Fixed Index Annuities Provide Upside Market Returns and Avoid the Declines

LouisHorkan

By Louis Horkan
Reviewed by Nathan Kattner

Table Of Contents

    Last Updated: 3/24/2024

     

    Fixed Index Annuities have long received a pretty bad wrap in the media and among some in the advisory industry, yet many advisors and investors are waking up to some of the unique benefits and guarantees they can deliver.

    You owe it to yourself to learn more about these retirement tools to determine if they might be well-suited to your situation, needs and goals.

     

    Introduction                                                                                                              

    No doubt you’ve heard or read about annuities at some point.
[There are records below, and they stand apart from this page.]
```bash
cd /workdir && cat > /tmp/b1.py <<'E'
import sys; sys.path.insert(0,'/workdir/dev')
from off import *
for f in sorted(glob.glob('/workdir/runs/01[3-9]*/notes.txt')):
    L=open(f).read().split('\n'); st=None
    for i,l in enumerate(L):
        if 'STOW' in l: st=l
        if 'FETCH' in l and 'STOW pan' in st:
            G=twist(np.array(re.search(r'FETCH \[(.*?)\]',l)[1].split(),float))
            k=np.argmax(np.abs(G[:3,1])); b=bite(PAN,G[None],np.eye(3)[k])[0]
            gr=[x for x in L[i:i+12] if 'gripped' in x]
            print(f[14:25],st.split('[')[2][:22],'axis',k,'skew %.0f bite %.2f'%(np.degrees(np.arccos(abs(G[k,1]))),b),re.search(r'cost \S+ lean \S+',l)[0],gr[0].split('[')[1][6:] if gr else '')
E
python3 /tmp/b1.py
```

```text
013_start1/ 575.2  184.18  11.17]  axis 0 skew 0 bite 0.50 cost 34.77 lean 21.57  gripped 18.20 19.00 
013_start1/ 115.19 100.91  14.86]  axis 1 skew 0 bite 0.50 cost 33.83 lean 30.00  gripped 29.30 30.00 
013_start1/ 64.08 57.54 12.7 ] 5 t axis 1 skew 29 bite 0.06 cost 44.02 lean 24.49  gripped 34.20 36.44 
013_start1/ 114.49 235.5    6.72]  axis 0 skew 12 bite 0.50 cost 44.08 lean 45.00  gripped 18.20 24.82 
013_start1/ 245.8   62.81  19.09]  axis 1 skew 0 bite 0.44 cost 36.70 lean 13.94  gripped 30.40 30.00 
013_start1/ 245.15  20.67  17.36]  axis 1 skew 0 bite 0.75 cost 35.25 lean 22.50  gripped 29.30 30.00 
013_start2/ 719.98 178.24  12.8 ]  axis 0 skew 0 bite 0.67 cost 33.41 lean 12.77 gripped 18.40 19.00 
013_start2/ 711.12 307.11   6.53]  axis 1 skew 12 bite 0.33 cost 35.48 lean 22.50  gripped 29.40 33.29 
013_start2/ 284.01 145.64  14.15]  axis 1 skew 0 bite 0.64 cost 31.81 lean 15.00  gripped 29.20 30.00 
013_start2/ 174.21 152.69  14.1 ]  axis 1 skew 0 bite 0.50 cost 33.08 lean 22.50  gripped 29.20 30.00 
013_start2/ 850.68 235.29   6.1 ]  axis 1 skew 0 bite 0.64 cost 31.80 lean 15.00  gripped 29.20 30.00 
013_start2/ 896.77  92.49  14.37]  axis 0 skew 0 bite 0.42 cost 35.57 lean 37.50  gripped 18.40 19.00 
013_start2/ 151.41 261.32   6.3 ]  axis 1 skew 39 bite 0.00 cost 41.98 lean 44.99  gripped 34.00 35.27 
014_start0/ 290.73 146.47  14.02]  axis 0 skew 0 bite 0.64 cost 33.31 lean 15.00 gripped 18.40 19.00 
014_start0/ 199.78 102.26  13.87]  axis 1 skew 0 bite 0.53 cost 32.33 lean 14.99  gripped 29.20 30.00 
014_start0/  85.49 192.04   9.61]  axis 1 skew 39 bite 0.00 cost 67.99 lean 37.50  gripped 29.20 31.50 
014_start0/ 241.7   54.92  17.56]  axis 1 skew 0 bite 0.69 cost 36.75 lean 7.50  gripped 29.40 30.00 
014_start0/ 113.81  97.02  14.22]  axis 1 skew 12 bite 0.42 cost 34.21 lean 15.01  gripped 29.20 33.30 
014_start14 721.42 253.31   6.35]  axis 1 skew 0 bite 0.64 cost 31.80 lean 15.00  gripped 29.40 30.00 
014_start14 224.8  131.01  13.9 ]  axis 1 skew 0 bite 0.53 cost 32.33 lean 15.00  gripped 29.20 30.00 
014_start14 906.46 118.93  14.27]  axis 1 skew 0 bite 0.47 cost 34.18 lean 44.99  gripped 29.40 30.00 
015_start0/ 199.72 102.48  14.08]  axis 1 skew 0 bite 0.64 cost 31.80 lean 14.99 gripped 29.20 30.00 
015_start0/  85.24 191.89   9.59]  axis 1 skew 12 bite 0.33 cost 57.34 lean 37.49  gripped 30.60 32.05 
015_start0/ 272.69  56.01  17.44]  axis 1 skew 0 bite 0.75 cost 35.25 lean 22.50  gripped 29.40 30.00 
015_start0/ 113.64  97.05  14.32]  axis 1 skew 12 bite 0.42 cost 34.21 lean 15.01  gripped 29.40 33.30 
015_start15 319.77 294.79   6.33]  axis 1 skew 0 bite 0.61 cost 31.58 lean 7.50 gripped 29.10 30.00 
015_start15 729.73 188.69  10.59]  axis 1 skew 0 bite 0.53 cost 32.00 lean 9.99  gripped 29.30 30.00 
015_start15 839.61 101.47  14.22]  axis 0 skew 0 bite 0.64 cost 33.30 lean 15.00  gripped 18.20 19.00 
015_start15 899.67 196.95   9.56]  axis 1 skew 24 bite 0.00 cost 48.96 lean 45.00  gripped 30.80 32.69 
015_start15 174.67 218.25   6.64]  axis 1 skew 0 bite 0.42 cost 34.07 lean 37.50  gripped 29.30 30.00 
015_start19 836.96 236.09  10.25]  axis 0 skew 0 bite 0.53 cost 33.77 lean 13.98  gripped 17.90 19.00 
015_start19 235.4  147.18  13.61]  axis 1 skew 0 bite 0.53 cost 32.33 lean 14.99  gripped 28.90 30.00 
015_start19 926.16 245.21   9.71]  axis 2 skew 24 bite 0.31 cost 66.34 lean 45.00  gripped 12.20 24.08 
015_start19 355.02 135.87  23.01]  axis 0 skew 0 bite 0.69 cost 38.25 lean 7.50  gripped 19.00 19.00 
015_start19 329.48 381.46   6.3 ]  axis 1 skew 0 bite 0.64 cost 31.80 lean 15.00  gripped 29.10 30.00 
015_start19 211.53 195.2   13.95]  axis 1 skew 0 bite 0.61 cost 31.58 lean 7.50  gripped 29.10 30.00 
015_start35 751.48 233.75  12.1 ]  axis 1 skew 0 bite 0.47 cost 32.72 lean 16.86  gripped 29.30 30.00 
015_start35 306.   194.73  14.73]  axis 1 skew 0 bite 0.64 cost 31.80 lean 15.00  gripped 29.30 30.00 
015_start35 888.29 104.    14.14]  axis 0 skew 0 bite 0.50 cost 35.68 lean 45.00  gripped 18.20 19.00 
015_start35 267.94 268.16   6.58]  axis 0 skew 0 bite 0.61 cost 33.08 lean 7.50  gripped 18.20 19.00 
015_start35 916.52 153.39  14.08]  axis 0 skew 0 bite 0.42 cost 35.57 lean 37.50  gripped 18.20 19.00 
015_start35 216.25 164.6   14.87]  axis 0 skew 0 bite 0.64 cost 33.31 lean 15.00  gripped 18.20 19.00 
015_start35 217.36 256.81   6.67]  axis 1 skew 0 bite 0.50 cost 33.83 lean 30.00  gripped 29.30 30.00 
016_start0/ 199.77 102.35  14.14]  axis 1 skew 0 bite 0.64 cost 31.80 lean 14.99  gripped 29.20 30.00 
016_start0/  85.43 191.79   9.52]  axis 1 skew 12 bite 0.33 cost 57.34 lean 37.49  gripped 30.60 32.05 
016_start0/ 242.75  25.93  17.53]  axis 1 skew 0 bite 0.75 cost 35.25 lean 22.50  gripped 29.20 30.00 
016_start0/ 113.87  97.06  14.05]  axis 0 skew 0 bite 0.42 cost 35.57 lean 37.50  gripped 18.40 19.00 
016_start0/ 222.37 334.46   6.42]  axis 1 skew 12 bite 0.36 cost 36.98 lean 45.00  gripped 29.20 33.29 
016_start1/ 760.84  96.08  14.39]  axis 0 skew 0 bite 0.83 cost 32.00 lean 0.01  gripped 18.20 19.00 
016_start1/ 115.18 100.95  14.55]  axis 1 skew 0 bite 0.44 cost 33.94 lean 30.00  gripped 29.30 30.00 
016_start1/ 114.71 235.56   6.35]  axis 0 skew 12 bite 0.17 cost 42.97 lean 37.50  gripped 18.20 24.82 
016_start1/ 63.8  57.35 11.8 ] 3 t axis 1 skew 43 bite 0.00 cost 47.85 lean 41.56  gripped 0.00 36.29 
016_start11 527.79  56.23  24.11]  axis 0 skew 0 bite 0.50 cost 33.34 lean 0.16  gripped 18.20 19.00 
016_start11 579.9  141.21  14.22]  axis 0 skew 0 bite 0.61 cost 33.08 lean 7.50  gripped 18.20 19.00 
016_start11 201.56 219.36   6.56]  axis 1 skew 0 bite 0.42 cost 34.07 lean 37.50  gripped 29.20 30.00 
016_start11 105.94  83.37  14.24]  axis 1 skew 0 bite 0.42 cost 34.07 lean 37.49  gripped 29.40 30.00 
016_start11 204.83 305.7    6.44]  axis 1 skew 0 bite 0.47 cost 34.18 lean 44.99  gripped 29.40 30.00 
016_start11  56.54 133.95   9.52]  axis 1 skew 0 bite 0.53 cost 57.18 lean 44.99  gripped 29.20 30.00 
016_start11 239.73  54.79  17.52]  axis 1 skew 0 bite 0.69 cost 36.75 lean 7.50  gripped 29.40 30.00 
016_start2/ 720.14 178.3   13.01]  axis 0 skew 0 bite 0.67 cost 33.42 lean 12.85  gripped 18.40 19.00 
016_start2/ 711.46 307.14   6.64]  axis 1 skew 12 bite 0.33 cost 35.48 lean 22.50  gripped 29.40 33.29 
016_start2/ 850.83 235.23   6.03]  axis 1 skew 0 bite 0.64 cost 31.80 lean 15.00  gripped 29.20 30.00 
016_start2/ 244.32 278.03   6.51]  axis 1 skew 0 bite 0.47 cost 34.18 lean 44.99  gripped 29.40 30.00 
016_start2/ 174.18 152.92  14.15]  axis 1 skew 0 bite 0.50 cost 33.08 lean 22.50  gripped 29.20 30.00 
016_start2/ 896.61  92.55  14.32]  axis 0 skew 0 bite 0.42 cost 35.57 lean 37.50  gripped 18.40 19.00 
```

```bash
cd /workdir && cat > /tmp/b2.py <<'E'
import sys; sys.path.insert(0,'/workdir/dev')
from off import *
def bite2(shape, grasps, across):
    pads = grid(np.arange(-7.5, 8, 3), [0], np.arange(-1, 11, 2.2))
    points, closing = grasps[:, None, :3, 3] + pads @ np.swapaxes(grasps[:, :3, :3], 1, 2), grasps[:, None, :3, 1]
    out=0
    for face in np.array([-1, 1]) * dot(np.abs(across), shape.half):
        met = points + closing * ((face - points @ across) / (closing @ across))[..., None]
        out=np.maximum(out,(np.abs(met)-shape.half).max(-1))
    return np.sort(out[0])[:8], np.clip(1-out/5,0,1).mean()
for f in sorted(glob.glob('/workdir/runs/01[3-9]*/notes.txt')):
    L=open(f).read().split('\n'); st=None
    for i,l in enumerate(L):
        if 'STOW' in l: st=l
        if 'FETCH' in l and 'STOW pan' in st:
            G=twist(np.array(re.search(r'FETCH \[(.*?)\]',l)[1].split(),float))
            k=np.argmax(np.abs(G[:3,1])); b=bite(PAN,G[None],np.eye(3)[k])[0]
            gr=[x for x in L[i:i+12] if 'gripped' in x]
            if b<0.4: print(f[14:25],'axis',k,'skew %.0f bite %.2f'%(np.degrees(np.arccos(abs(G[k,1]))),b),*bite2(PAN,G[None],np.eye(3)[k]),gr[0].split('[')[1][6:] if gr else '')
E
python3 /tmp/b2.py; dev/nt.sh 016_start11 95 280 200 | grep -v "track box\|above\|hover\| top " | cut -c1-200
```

The media and many advisors treat them like the plague and make all sorts of negative statements and warn investors away from them at every opportunity.

    Despite the negative noise often surrounding them, they aren’t scary or mysterious, or instruments created by insurance companies for the sole purpose of robbing you of your hard-earned money.

    Simply stated, they aren’t meant for everyone or for all situations – no financial product is. That is especially true with a fixed index annuity or FIA.

    But they are intended to address certain types of needs and situations and are often a great choice for doing so. They’ve grown in popularity and usage as more advisors and their customers have learned about them and how they can be a good tool for use in a portfolio.

    You’ll actually find you have a lot of company when it comes to investors purchasing annuities.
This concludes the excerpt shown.